The Pew report echoed the findings of a 2006 report by the Legislature's nonpartisan watchdog agency, the Office of Program Evaluation & Government Accountability. It reviewed 46 incentive programs and warned that the state could be investing in programs that "are ineffective or no longer necessary." This year the Legislature's Taxation Committee was briefed by a representative from Pew, who told lawmakers that competition among states for business during the recession had increased while analysis of incentive programs fell behind.

The Pew study used tax incentives for the film industry as an example. In 2000, four states had a film tax incentive worth a combined $3 million. By 2011, 37 state programs existed totaling $1.3 billion.

The Legislature this year defeated a bill that would have made Maine the 38th state to provide tax incentives for the film industry.

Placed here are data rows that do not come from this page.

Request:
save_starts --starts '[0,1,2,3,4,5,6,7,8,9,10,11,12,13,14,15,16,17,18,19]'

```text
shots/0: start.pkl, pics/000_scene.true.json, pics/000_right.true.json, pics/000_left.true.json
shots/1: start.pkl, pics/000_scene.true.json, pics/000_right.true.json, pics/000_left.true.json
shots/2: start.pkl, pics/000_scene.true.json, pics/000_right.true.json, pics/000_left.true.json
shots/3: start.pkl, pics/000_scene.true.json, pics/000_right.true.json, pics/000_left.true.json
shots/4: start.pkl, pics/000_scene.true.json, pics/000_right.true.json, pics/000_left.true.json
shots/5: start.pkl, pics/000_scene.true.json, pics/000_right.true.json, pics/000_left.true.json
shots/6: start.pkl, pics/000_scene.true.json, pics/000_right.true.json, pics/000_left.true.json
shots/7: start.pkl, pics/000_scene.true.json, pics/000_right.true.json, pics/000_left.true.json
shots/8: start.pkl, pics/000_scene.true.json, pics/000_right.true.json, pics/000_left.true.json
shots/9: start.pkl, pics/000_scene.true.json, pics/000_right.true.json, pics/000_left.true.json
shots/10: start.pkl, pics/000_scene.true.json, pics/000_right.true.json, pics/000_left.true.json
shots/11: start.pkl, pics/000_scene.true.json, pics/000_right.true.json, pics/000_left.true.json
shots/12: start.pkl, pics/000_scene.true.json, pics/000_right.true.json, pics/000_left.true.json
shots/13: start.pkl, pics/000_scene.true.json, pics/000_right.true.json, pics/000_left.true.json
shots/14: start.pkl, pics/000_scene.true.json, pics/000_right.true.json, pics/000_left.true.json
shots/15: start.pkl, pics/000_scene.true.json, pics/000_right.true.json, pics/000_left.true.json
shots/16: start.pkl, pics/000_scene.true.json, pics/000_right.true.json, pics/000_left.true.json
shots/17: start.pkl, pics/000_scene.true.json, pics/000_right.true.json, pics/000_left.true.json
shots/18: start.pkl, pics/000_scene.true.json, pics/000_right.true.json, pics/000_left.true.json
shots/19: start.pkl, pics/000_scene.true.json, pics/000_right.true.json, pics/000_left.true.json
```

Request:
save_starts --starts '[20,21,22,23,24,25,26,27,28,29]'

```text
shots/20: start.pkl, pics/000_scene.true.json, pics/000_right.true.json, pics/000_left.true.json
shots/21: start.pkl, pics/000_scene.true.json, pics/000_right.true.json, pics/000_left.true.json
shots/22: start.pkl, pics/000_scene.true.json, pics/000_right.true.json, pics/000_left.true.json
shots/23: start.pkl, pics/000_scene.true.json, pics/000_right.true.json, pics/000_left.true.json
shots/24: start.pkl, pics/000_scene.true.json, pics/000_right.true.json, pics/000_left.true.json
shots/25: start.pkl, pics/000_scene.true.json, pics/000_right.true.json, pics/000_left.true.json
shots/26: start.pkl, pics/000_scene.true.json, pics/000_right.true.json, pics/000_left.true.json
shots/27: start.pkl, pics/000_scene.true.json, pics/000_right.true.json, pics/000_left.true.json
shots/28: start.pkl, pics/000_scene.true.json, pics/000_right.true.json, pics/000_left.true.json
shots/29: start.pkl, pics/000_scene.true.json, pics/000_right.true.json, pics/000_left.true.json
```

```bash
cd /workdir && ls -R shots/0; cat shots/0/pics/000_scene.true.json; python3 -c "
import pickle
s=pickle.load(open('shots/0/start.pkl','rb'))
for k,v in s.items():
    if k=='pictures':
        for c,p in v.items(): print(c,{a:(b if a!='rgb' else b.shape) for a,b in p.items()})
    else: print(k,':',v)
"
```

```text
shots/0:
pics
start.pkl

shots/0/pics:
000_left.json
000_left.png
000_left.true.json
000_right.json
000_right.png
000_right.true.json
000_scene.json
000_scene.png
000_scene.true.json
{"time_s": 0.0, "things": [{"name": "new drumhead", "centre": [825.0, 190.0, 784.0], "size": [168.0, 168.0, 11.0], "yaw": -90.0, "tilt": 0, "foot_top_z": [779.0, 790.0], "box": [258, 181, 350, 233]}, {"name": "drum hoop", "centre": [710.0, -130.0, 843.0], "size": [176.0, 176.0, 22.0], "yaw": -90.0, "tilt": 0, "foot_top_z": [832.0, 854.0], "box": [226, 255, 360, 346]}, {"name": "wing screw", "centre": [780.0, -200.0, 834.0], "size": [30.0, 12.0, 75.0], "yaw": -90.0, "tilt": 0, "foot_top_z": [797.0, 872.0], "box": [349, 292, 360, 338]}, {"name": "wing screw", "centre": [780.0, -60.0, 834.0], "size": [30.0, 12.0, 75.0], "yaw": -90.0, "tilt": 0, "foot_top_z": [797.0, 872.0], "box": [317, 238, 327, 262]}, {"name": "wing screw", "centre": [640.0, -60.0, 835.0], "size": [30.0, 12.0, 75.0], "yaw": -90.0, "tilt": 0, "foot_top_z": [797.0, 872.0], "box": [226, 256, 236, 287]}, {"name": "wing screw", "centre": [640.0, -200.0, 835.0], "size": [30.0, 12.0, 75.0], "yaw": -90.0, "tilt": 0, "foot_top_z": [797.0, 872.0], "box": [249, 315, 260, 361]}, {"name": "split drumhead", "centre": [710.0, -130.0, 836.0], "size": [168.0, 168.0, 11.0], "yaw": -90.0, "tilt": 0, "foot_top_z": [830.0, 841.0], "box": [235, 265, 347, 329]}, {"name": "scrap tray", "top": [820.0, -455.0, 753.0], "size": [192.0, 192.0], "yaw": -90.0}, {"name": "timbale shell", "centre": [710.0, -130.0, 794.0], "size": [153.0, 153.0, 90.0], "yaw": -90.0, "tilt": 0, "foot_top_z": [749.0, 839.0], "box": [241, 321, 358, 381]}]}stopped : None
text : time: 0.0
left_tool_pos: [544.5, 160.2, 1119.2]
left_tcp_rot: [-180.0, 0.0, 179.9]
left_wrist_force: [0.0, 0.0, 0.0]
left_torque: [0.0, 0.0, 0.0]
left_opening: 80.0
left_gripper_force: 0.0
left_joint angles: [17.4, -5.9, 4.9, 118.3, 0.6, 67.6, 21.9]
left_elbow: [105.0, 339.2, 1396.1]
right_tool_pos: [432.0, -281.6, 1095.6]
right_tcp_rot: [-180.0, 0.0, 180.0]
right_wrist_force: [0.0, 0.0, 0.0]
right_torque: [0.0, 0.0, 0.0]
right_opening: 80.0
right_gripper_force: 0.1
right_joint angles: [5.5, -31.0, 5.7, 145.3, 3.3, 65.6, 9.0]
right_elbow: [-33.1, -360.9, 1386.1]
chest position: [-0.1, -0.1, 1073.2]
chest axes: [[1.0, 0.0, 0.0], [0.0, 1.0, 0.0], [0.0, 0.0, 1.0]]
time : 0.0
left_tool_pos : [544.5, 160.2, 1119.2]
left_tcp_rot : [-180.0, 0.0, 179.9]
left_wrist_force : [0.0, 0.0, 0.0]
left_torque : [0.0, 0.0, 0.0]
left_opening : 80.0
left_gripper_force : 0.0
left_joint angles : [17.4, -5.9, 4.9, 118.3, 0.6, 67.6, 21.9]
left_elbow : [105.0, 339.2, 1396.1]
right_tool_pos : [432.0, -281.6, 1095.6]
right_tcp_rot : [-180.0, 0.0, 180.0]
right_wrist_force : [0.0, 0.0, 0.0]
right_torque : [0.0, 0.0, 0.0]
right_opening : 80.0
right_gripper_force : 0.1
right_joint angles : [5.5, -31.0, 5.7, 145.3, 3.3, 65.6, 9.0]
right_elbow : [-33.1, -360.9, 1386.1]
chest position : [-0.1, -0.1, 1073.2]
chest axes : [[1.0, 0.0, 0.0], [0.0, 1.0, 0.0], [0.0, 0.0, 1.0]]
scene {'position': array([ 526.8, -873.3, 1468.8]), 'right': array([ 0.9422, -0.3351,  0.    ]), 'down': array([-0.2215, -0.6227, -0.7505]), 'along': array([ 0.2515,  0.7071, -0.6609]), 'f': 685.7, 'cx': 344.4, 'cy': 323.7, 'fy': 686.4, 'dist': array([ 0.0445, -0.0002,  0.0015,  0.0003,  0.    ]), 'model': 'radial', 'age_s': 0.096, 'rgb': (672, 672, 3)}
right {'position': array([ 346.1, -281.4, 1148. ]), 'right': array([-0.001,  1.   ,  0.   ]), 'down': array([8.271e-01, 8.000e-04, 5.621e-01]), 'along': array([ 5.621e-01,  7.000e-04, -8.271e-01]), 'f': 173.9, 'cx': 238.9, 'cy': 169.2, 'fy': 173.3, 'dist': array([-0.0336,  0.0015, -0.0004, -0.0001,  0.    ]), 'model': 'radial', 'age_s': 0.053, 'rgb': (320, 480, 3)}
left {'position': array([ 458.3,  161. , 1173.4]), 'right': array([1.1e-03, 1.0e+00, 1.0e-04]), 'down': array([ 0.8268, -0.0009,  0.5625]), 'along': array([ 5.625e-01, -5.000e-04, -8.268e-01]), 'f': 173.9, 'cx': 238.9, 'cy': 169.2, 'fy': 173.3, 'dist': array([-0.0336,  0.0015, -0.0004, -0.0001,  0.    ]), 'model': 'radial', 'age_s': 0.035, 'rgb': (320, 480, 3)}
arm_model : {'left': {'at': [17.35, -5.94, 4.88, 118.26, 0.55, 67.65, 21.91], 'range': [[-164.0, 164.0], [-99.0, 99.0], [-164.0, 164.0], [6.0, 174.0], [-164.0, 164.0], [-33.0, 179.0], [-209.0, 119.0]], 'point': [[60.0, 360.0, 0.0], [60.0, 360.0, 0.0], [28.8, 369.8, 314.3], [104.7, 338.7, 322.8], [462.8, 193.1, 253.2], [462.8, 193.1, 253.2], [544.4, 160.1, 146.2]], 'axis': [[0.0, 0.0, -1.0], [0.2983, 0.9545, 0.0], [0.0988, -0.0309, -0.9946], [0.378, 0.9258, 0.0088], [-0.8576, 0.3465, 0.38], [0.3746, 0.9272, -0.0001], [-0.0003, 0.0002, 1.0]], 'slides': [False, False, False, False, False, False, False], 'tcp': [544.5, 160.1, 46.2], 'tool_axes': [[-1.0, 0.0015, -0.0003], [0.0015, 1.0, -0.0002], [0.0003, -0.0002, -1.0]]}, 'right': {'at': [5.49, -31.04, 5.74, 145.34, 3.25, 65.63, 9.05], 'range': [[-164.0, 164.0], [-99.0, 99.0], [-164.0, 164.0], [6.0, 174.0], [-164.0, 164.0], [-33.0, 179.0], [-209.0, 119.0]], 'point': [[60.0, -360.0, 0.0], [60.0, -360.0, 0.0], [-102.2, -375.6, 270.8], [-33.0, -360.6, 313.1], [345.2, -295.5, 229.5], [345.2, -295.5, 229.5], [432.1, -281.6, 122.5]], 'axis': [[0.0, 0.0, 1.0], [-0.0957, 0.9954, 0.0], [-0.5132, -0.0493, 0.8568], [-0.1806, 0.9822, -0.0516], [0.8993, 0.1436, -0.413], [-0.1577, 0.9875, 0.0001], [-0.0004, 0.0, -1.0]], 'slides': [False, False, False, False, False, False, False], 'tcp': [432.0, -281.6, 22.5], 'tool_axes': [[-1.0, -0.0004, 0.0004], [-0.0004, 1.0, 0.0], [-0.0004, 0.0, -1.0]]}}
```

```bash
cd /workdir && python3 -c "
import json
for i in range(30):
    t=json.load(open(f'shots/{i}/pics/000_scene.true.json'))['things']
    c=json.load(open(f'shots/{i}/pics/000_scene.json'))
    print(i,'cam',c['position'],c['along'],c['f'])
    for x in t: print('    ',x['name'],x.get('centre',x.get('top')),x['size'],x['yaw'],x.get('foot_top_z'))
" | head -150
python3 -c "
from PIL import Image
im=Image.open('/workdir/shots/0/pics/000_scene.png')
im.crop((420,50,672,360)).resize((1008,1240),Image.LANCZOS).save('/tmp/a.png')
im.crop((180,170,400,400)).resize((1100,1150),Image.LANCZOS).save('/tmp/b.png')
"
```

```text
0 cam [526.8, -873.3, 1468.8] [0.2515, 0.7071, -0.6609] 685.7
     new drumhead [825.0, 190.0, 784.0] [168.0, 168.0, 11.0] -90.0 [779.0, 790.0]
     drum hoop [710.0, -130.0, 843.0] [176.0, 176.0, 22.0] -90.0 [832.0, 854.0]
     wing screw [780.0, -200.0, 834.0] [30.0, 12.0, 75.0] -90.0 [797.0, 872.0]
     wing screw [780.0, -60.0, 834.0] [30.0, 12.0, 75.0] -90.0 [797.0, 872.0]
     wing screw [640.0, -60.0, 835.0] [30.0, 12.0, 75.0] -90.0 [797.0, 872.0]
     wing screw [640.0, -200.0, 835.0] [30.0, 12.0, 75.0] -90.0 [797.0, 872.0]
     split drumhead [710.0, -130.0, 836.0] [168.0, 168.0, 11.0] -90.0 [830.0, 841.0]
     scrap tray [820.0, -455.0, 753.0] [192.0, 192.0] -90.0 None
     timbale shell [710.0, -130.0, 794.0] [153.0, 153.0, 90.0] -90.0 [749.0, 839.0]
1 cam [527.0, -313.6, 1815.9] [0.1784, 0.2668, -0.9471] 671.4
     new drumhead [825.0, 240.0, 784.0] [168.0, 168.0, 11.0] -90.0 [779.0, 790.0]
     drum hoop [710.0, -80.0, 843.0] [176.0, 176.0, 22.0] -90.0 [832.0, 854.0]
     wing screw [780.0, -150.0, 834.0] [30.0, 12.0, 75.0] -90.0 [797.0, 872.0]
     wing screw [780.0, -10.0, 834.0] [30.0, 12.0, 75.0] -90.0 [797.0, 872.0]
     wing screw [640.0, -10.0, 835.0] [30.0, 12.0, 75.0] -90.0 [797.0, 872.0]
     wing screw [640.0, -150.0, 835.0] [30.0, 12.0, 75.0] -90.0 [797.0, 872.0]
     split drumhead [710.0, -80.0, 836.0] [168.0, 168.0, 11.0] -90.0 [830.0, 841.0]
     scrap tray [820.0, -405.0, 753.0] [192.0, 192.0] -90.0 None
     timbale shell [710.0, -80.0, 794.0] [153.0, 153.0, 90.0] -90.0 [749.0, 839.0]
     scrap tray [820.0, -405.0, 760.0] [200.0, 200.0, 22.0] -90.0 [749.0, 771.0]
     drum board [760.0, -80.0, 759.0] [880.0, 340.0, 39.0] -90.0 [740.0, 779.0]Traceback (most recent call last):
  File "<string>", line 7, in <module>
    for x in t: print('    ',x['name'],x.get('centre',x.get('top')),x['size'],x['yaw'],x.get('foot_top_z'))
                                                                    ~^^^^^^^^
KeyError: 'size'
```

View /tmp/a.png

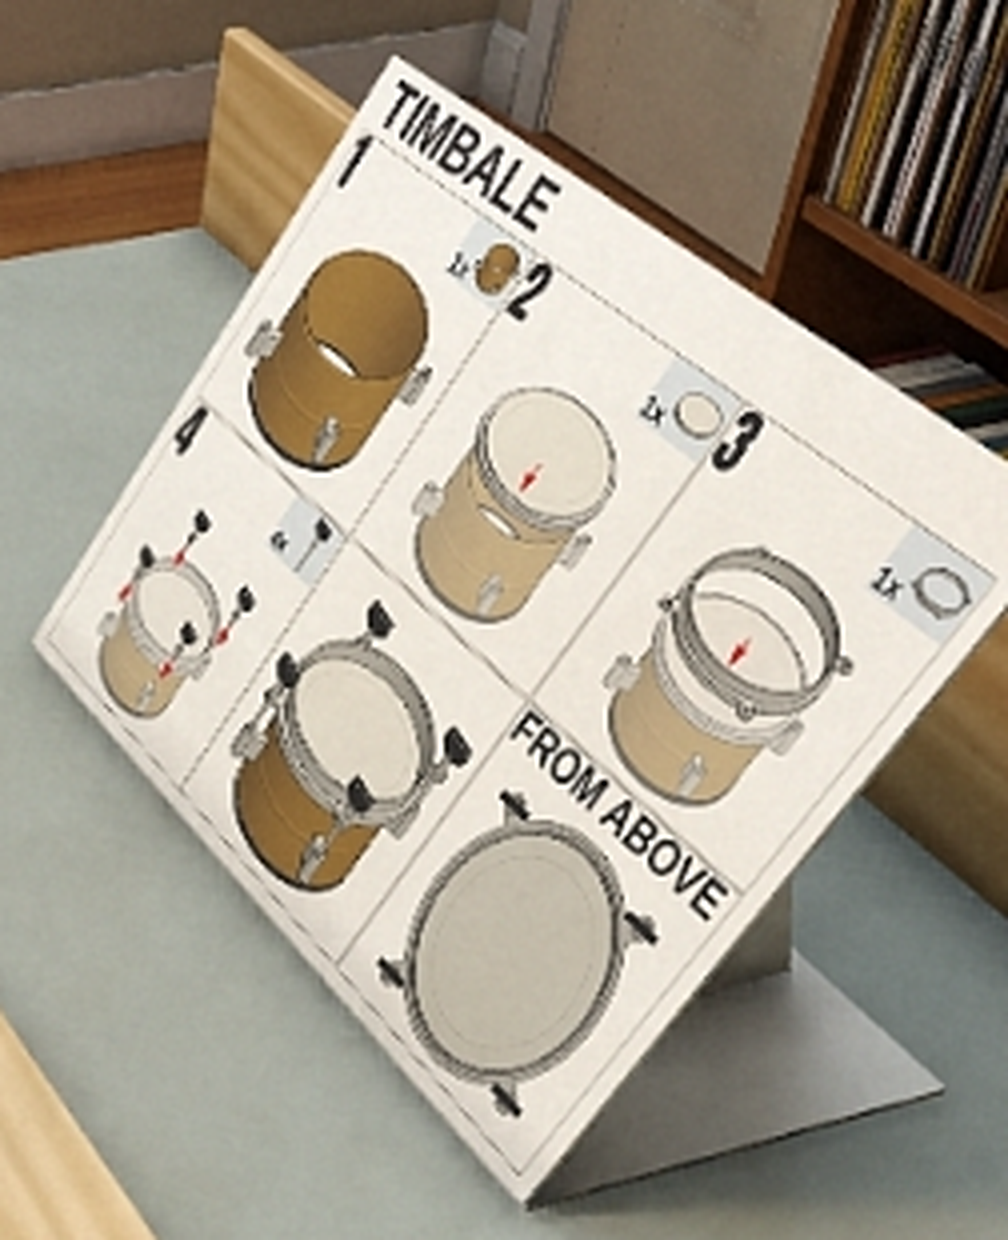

The commission that begins meeting this year will likely encounter stiff resistance if it proposes repealing or scaling back incentives. Earlier this year, LePage proposed phasing out a business equipment tax reimbursement program in exchange for a newer version. The business community, including major employers and the Maine State Chamber of Commerce, lined up during the public hearing to oppose the proposal, saying it could make some Maine companies noncompetitive.